TUESDAY 13 APRIL 1999

MR DAVID CHALLEN, MR TIM HERRINGTON, MR KIT FARROW, MR DEREK WANLESS, MR MARK BOLEAT and MS ANGELA KNIGHT

Mr Kidney

  400.  My colleague is going to deal with complaints. I know you say if there is statutory immunity the complaints system needs to be robust and independent and have the power to award compensation but I will leave that to my colleague. Can I move on to the recognised investment exchanges where the Bill proposes a narrower statutory immunity but the exchanges are arguing that they should have the same one as the FSA. What is your view on that argument?
  (Mr Herrington)  That is quite a difficult one. The exchanges do not have it at the moment and it was considered inappropriate. The question is what is the role of the exchange? Is the exchange going to have a regulatory role? Essentially it is a market providing a facility for others to do business by and I think at the moment it is unclear in the way the FSA policy is working out how much regulatory responsibility is going to lie with the exchanges. Kit is shaking his head and it would be interesting to know why. I think it is not necessarily an inconsistent position to say that you would have one without the other but I suspect a degree of symmetry is going to be considered desirable here between the two bodies.
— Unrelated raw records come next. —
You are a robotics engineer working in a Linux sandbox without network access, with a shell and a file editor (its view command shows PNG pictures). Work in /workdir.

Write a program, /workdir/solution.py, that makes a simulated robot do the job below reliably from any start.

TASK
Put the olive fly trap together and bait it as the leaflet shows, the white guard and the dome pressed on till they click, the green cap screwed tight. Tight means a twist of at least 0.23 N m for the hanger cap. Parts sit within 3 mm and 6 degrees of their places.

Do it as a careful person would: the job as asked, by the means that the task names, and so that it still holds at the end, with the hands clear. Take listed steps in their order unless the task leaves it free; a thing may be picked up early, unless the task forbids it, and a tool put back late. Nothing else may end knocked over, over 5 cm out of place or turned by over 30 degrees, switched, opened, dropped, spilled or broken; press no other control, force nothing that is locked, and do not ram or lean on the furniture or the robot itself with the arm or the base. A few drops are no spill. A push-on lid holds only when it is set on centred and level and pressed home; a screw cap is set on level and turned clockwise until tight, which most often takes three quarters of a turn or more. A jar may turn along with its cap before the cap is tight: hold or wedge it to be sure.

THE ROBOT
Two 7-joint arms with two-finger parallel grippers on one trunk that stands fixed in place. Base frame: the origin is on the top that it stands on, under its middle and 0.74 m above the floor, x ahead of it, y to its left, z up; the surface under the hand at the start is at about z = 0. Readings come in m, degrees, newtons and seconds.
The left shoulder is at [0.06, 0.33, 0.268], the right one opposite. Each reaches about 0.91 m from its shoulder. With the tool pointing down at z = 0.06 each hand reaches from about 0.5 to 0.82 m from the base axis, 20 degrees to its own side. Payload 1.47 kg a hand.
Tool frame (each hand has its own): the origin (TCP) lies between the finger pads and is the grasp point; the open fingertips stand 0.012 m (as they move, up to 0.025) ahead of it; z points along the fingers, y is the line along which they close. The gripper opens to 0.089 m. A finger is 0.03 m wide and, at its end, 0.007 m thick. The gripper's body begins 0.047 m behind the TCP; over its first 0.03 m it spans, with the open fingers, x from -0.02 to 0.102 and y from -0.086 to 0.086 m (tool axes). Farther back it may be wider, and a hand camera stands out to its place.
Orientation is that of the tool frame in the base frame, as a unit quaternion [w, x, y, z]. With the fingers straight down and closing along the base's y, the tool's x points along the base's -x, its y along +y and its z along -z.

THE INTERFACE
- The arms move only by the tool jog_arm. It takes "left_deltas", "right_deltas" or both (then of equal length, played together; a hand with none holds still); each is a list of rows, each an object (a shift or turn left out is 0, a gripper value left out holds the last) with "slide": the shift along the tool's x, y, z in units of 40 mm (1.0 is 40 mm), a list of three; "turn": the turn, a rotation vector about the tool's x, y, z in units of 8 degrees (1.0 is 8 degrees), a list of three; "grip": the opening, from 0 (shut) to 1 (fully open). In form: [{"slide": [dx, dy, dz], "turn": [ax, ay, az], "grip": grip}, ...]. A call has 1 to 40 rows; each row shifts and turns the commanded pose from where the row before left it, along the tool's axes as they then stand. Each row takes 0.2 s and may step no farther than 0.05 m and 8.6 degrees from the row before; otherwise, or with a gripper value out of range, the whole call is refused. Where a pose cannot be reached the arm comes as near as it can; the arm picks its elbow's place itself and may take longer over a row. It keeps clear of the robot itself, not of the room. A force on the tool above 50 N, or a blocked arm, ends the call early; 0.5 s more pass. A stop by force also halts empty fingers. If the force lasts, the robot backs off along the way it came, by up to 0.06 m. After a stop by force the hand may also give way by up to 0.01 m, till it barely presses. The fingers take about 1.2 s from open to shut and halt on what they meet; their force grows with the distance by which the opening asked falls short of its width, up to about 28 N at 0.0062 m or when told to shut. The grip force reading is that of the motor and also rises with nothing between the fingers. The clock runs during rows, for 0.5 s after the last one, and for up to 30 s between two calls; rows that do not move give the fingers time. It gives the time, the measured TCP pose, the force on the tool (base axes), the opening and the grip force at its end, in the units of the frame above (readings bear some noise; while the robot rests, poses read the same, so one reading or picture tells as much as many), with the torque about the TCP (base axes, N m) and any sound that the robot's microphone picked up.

  401.  Not by the Government in the Progress Report who say they stand by the more limited statutory immunity for the RIEs despite the RIEs arguing they should have the same as the FSA. Kit Farrow has got a different view. Can we hear it.
  (Mr Farrow)  Can I first declare an interest as a board member of an RIE and I suspect the only person in the room who as an unpaid director of a recognised exchange had to go home and say actually we were in receipt of the threat of personal litigation in response to regulatory activity which I had been party to, given the regulatory responsibilities put on exchanges to maintain clean, open, fair, proper markets. It seemed to me quite inappropriate that whereas the other parts of the regulatory regime which are discharging very similar regulatory responsibilities were not open to personal suit for discharging those responsibilities but I was. I do disagree very strongly with what Tim just said in saying that it is not clear what regulatory responsibility exchanges will have in the new regime. They are very clearly specified. There are duties to maintain a proper market which are going to be spelt out in substantially greater detail. The exchanges periodically have to take regulatory decisions which have very big financial implications not merely for the members of the market but for the users of the market. In the case that I referred to it was not a member of the market who was unhappy at the regulatory decision, it was a customer whose activities had been interfered with. I wish to make my point of view known. Could I just say one thing further. I do believe that both for the exchanges and for the FSA that the immunity should not apply in the event of negligence or recklessness.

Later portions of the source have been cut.